South Africa! I am a true daughter of your soil! Well have I absorbed your lessons of subjugation, victimisation, and “freedom”. I know to walk under street lights; I am used to being berated for being outside after dark. I stuff my pockets and bra with spare cash in case my handbag is ripped away from me, so that I can surrender it calmly. I have it all thought through. I know that men can run at 05h00 in the morning with airpods blaring, undisturbed by rush hour fumes, punishing the pavement as they hit a personal best time. I know that I can choose to do the same, but that if something bad happens to me at the hands of another human, I will be blamed.

I know my place. You have taught me well, Fatherland.

A fence in front of an open field with a sign that says Fynbos rehabilitation in progress
Tried To Make Me Go To Rehab

“Fynbos Rehab In Progress” a sign reads, as I walk one of the dozens of paths. I’m alone and can see in all directions around me. Any person coming to hurt me would have to hide his machete under his coat until he was right beside me in order to take me by surprise. Still, I’m sweaty, uncomfortable, and on the verge of tears. “Fynbos Rehab.” Please protect this fynbos….


Down another path, near the alien pine forest, the bushes are higher and tower on either side. Two men approach from the roadside. I make a split-second decision to stick to my path and pass them, knowing that if I turn away now it’d be giving up ground I have been reclaiming during the past forever minutes of walking. Up close, I recognise them as familiar street hawkers I’ve seen every day for years. I breathe a little easier because I know them. They, however, don’t know my face as well as I know theirs as I’m usually in a car, one of thousands. Heaven alone knows what kind of energy I am exuding as I pass them to make one of them exclaim, “Yoh! You must be scared of this lady!” to which I curtly reply, “Yes, you must,” before I can stop myself.

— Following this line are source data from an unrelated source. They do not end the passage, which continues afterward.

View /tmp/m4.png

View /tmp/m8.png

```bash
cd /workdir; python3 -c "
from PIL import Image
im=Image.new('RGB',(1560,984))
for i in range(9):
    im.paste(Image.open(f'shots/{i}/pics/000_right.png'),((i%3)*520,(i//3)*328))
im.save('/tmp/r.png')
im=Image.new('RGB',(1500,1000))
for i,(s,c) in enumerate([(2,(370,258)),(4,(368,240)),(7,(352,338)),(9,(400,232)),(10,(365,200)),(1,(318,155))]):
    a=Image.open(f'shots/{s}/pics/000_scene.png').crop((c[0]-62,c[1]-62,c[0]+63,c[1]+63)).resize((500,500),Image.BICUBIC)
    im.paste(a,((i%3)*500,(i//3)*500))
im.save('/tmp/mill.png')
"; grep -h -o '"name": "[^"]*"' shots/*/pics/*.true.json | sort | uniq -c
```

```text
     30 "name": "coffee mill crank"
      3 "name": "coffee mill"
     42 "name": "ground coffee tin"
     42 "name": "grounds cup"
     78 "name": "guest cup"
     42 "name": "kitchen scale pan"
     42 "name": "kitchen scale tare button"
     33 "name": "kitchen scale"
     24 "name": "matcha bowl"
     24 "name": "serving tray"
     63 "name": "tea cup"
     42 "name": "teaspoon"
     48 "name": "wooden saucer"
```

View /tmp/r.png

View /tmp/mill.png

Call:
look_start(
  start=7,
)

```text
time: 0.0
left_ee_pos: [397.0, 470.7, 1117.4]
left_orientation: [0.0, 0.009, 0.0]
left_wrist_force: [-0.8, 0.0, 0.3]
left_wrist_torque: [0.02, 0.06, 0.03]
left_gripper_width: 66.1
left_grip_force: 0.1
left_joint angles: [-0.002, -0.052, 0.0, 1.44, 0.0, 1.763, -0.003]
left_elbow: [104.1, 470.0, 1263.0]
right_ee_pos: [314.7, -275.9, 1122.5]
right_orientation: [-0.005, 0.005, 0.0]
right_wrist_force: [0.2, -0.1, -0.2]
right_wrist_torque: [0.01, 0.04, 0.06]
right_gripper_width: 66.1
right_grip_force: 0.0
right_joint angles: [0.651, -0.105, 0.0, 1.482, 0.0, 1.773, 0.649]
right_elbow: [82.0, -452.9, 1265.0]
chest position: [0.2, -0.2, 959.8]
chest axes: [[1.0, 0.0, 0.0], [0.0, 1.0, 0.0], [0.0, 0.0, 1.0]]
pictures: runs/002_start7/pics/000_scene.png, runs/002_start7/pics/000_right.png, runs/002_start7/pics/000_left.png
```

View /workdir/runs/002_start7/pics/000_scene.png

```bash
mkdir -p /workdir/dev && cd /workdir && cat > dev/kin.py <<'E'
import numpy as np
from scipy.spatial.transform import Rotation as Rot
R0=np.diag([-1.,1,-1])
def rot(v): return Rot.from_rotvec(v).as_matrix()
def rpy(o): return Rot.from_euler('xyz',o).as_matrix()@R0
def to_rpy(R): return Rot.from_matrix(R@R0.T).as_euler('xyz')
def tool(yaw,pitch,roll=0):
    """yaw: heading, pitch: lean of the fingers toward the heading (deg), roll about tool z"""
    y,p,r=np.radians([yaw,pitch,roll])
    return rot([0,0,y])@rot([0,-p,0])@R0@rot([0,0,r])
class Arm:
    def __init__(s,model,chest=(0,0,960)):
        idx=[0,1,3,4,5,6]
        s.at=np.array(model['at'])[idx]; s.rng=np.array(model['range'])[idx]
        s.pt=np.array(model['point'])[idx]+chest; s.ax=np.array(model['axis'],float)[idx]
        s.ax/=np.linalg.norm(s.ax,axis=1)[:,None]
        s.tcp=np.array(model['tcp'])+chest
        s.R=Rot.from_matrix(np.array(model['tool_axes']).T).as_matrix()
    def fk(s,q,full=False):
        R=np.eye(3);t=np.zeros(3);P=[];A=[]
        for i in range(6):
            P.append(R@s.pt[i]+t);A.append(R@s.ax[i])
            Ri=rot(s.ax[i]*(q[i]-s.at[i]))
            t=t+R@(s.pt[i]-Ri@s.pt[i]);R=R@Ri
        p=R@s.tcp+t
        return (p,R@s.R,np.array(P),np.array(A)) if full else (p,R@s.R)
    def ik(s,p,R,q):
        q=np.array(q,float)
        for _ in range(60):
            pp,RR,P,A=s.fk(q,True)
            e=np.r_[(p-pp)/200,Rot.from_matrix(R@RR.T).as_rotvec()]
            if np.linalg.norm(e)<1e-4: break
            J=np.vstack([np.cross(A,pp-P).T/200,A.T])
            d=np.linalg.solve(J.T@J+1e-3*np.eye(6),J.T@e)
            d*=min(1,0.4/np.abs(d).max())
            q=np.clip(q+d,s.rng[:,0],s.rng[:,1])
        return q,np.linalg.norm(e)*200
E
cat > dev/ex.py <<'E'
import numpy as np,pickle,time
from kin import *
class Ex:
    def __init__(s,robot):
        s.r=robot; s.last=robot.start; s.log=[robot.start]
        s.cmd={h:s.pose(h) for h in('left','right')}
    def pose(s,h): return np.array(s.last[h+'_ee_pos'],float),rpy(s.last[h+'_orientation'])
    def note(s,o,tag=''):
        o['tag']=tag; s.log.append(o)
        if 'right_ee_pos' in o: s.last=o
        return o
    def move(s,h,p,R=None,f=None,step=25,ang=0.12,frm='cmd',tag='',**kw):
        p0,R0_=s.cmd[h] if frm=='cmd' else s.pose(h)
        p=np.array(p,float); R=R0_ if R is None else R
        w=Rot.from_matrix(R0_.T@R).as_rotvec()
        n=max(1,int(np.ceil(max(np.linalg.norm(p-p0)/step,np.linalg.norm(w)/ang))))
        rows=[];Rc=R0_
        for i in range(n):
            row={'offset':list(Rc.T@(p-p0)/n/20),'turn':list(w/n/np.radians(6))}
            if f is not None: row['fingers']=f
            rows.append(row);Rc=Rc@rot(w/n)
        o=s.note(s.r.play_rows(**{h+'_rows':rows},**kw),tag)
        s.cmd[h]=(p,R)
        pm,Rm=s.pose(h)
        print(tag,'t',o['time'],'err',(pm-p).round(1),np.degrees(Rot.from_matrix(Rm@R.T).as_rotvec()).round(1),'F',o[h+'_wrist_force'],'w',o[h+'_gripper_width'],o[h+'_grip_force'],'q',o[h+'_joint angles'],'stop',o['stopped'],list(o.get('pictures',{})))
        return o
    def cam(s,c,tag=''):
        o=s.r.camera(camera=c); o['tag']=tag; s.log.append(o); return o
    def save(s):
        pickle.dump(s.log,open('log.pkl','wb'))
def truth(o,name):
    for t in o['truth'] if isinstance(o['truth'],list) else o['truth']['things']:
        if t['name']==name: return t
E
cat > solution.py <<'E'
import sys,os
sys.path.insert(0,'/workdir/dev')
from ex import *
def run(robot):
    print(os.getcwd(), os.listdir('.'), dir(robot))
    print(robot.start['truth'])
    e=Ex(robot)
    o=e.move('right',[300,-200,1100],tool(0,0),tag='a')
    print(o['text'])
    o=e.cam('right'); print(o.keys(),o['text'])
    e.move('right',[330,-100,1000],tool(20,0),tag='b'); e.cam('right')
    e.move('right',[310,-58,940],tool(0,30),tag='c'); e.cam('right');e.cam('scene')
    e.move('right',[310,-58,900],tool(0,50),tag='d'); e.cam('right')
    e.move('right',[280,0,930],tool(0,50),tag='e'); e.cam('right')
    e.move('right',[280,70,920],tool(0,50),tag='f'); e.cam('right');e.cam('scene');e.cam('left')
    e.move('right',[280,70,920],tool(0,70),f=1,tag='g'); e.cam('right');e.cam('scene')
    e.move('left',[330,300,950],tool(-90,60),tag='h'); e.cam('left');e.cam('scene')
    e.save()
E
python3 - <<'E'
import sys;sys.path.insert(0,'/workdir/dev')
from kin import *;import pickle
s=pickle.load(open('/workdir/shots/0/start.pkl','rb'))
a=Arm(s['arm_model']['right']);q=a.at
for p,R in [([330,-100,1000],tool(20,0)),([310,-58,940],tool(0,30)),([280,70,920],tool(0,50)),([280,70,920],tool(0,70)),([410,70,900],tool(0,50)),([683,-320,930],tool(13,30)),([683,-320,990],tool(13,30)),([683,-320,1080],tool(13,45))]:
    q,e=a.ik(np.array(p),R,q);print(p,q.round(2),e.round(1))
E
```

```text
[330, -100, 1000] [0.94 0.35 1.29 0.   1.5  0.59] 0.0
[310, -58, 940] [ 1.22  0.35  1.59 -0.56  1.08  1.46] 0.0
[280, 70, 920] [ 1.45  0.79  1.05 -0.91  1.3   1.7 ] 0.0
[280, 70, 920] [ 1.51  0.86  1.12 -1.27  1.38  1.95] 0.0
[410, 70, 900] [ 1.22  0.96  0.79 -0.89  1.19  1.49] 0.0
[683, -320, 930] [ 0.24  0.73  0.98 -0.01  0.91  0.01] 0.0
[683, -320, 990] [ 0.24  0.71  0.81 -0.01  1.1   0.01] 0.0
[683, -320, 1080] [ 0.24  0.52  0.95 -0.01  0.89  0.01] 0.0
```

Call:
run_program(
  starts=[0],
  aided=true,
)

I pass through the narrow passage.


My rehabilitation is underway. I’ve gone three more times and the last time I downright enjoyed myself.

The trauma of being alive, of being a woman, of being a South African woman, of being part of a collective pain body that is generational, multi-dimensional, and immense…. means working on my rehabilitation to ease the collective burden, to mentally and emotionally make space, to nurture the plot of land called freedom within me, to hold space for others who cannot yet do it for themselves…. Freedom is inside work after all. Freedom in a jail cell. Freedom in a cage. Freedom in a cupboard under the stairs.

Inside work I’m learning to do out in the open air.

Looking down, feet hanging off the side of a mountain cliff; ocean at the bottom
Feet on the ground / Head in the clouds

*Of course I intend the pun. I always, always do.